Risiko Kecil, Investor Disarankan Tetap Berinvestasi di Tahun Politik

Donang Wahyu | KATADATA
Penulis: Desy Setyowati
Editor: Pingit Aria
21/11/2017, 17.38 WIB

Menteri Keuangan periode 2013-2014 Muhammad Chatib Basri dan Ekonom Development Bank of Singapore (DBS) Gundy Cahyadi menilai risiko investasi pada tahun politik di Indonesia terbilang kecil. Karena itu, keduanya menganjurkan para pemodal untuk tetap berinvestasi pada Pemilihan Kepala Daerah (Pilkada) juga Pemilihan Presiden (Pilpres), 2018-2019.

Chatib menyatakan, ada kecenderungan pelaku bisnis untuk menahan diri dari rencana ekspansi. “Di situasi uncertainty (dengan adanya Pilkada dan Pilpres), orang akan cenderung memilih pegang cash,” ujarnya saat acara DBS Asian Insight Conference di Hotel Mulia, Jakarta, Selasa (21/11).

Hanya, menghadapi Pilkada dan Pilpres dalam dua tahun ke depan, ia menyarankan agar para pebisnis berinvestasi sejak dini. Bukan hanya karena  proses demokrasi di Indonesia yang selalu berjalan stabil, tetapi juga karena prospek pertumbuhan ekonomi yang membaik.

Pada 2019, menurut Chatib, semestinya Indonesia sudah bisa menikmati hasil dari pembangunan infrastruktur yang gencar dibangun sejak 2015. “2019 itu prospeknya lebih bagus. Menurut saya, ini kesempatan yang baik untuk investasi ketika orang (lain) belum melihat (prospek) itu,” kata dia.

(Baca juga: Suhu Politik Menghangat, Pemerintah Sengaja Buat APBN 2018 Konservatif)

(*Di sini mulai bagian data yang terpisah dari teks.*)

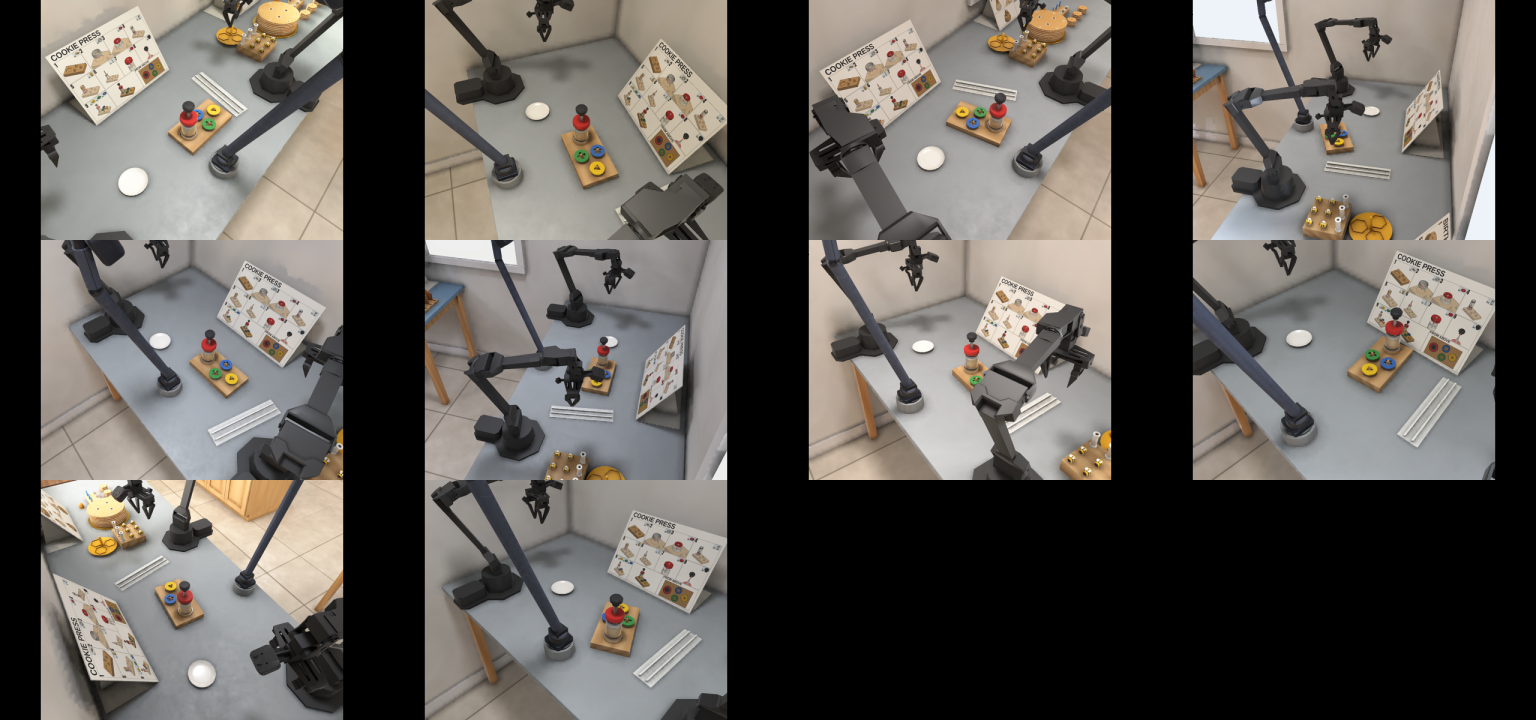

Senada dengan Chatib, Gundy juga memandang kekhawatiran akan terjadinya gejolak ekonomi pada pesta demokrasi semestinya tak menjadi alasan pelaku bisnis menahan diri. Sebab secara fundamental, ekonomi Indonesia masih dalam koridor yang positif.

Rupiah, misalnya, stabil di kisaran Rp 13.500 per dolar Amerika Serikat (AS). Inflasi juga terjaga di sekitar 3-3,5 persen. Begitu juga dengan defisit transaksi berjalan (current account defisit/CAD) yang terjaga rendah di bawah 2% dari Produk Domestik Bruto (PDB).

Political risk di Indonesia termasuk rendah,” tutur Gundy. Ia menambahkan, “Political risk rendah. Ini kondisinya favourable.”

Secara umum, Executive Director of Indonesian Politic Indicator and Research Institution Burhanuddin Muhtadi menjelaskan, ada beberapa faktor yang akan memengaruhi proses pemilihan presiden.

Salah satunya, kemungkinan Mahkamah Konstitusi melakukan uji materi atas aturan ambang batas pencalonan presiden atau presidential threshold 20%. Jika dikabulkan, maka calon presiden berpeluang lebih dari dua kandidat. Dengan demikian, ia menduga proses Pilpres tak akan selesai dalam satu putaran. Dalam kondisi ini, menurut dia peluang bagi Presiden Joko Widodo untuk terpilih lagi akan berkurang.

(Baca juga: Jokowi: Elite Politik Tak Memberi Pendidikan yang Baik)

Selain itu, elektabilitas Joko Widodo pada 2019 disebutnya masih lebih rendah dibanding Susilo Bambang Yudhoyono saat akan mencalonkan lagi di 2009. “Karena dia (SBY) didukung banyak kalangan. Kalau sekarang, dia (Jokowi) kurang dukungan dari kelompok muslim,” kata Burhanuddin.